Seimila esami e 2.200 ricoveri ma servono posti letto e personale

Nel reparto che cura Parkinson, Alzheimer ed epilessia operano 3 medici, 4 tecnici e due infermieri Il direttore Antonacci: abbiamo bisogno di nuove assunzioni e di posti per la degenza ordinaria
PESCARA. Un’organizzazione che prende le mosse dalla Toyota e che ha reso il reparto di Neurofisiopatologia dell’ospedale pescarese ancora più efficiente e focalizzato sul paziente. E poi una serie di innovazioni che portano lo staff, seppur esiguo (tre medici, quattro tecnici e due infermiere) a raggiungere risultati importanti. I numeri parlano chiaro e ne fanno un polo di riferimento per i pazienti. Dal primo gennaio di quest’anno ad oggi, gli esami diagnostici effettuati sono stati quasi 6 mila, le visite neurologiche più di 2.200, i ricoveri in day hospital ben 210. Qui si trattano patologie complesse come il Parkinson, le demenze, l’Alzheimer, l’epilessia e le cefalee. Eppure alcune criticità ci sono, e da parte del direttore Roberto Antonacci c’è anche tutta la volontà di superarle.
«Occorrono più posti letto di day hospital e circa 8/10 posti letto di degenza ordinaria», afferma il primario, «attualmente i pazienti affetti da patologie neurologiche come miastenia gravis, sindrome di Guillain-Barré, epilessie intrattabili, vagano in reparti inappropriati che, nonostante gli sforzi, non possono seguirli così come avverrebbe in Neurologia. In più, i tempi di degenza si allungano, con spese più alte per il servizio sanitario».

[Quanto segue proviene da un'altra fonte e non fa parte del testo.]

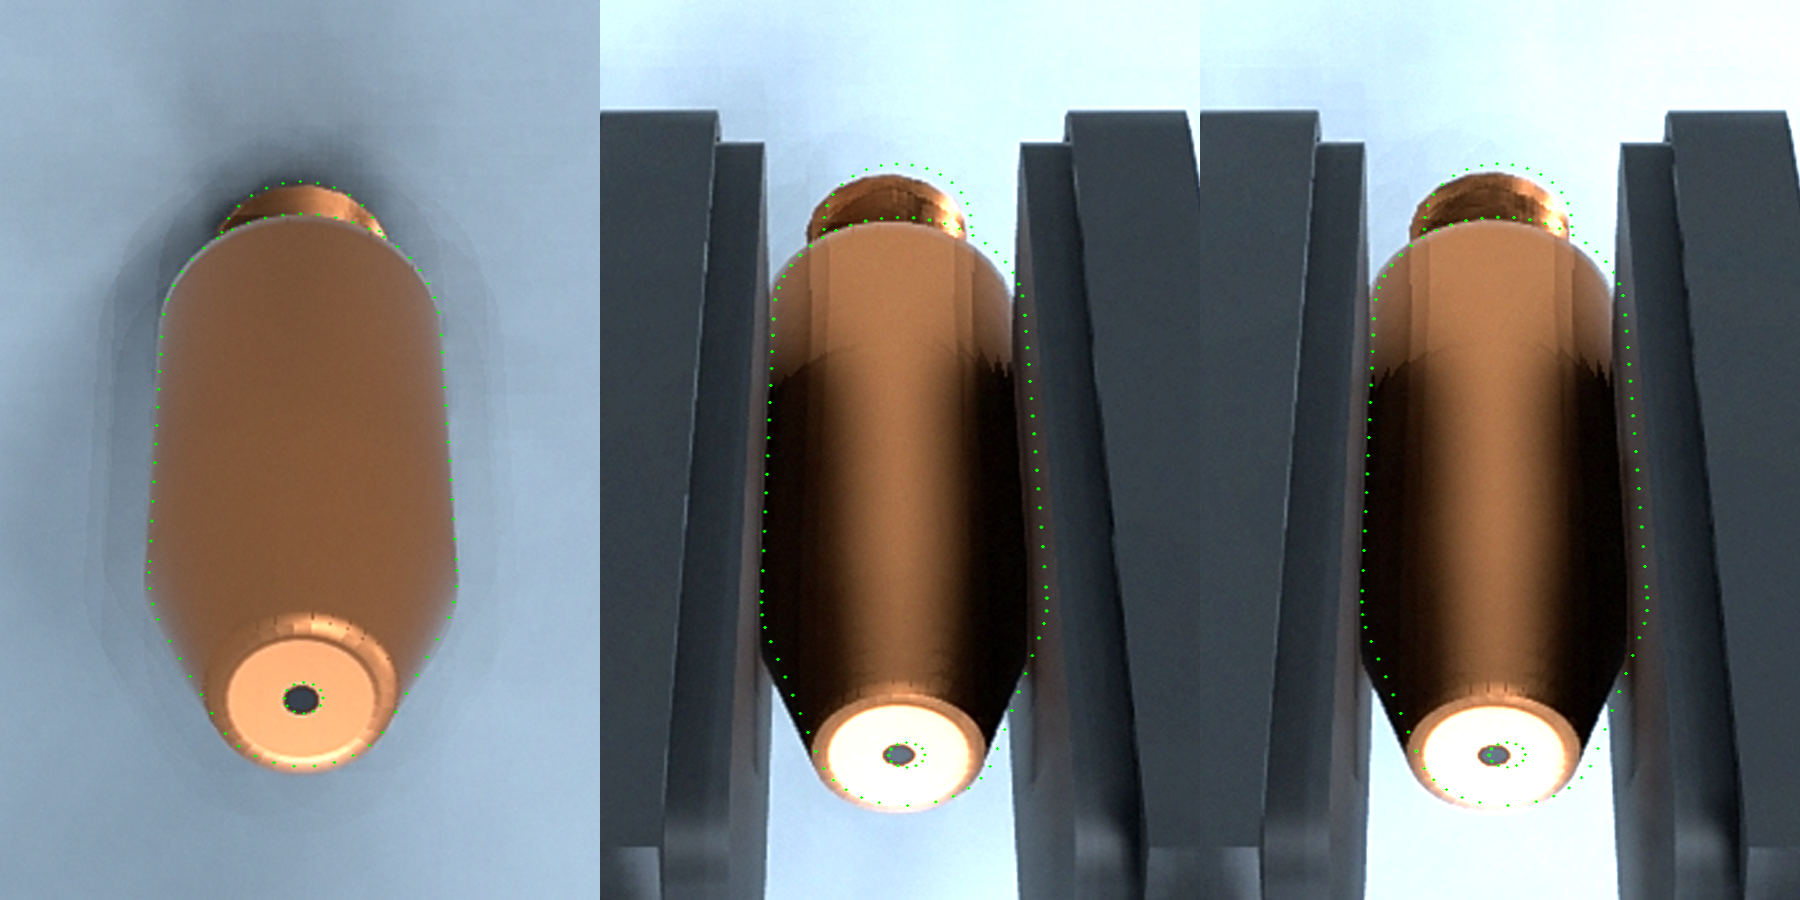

Un altro problema fondamentale è quello dell’ubicazione del reparto (attualmente nella palazzina rossa del vecchio ospedale), fisicamente distante dai reparti nevralgici per la Neurologia, ovvero Medicina, Geriatria, Infettivologia, Ematologia, Oncoematologia e Rianimazione. «C’è un atto aziendale che prevede l’apertura di una Neurologia d’urgenza», spiega Antonacci, «in quanto lo stesso ospedale di Pescara è votato alle emergenze-urgenze, con reparti ad hoc come la Stroke unit, la Rianimazione, il Dipartimento di emergenza-urgenza. La Neurologia d’urgenza fa parte a pieno titolo di questo settore, ma manchiamo di posti letto per la degenza ordinaria e siamo dislocati lontano dai reparti per noi di maggiore interesse. Gli spazi ci sono, bisogna sfruttarli. Il direttore generale Armando Mancini ha sposato questa esigenza, è arrivato il momento di mettere in atto la soluzione». C’è poi il problema del personale, in numero inadeguato a portare avanti attività come la pubblicazione di materiale scientifico. «Abbiamo una montagna di dati», continua il direttore, «che potrebbero essere utili alla ricerca in campi importanti come quello dell’uso della tossina botulinica in casi di spasticità post ictus, distonie nel morbo di Parkinson, cefalee. E in prospettiva futura, se vogliamo proporci in terapie avanzate, ad esempio per la cura del Parkinson, abbiamo bisogno di nuove assunzioni di personale giovane e preparato. A Pescara ci sono delle eccellenze che vanno salvaguardate per il bene dei pazienti e, con le dovute sinergie, potremmo fare la differenza».
A proposito di sinergie, il direttore conferma come il centro pescarese abbia avviato proficue collaborazioni con il reparto di Oculistica per la cura dell’Entropion spastico, e abbia rapporti sia con l’ospedale di Chieti che con quello di Lanciano. «Anche il Centro trasfusionale di Pescara è importante per noi», afferma Antonacci, «ci ha supportato in tantissime occasione con una professionalità unica, aiutandoci a salvare vite umane». E poi ci sono le cure più evolute. «Abbiamo attivato quest’anno la Pompa con apomorfina, che nei casi di Parkinson più avanzati consente una migliore qualità di vita e una riduzione dei farmaci. E poi, il Centro disturbi cognitivi e demenze con diagnostica di primo e secondo livello e terapia avanzata». Attività che vengono portate avanti con sempre maggiore efficienza anche grazie a un’organizzazione snella che porta il nome di “Lean thinking organization”, un sistema che apporta appropriatezza e umanità, messo a punto da un colosso industriale come Toyota, e che oggi viene applicato con successo in ambito sanitario. «Esistono esempi nel nord Italia», spiega Stefano Di Loreto, coordinatore tecnico del reparto, «ma nella Asl di Pescara siamo gli unici. Si tratta di un’organizzazione in cui il personale è autonomo, ben organizzato, e si assume la responsabilità della propria attività».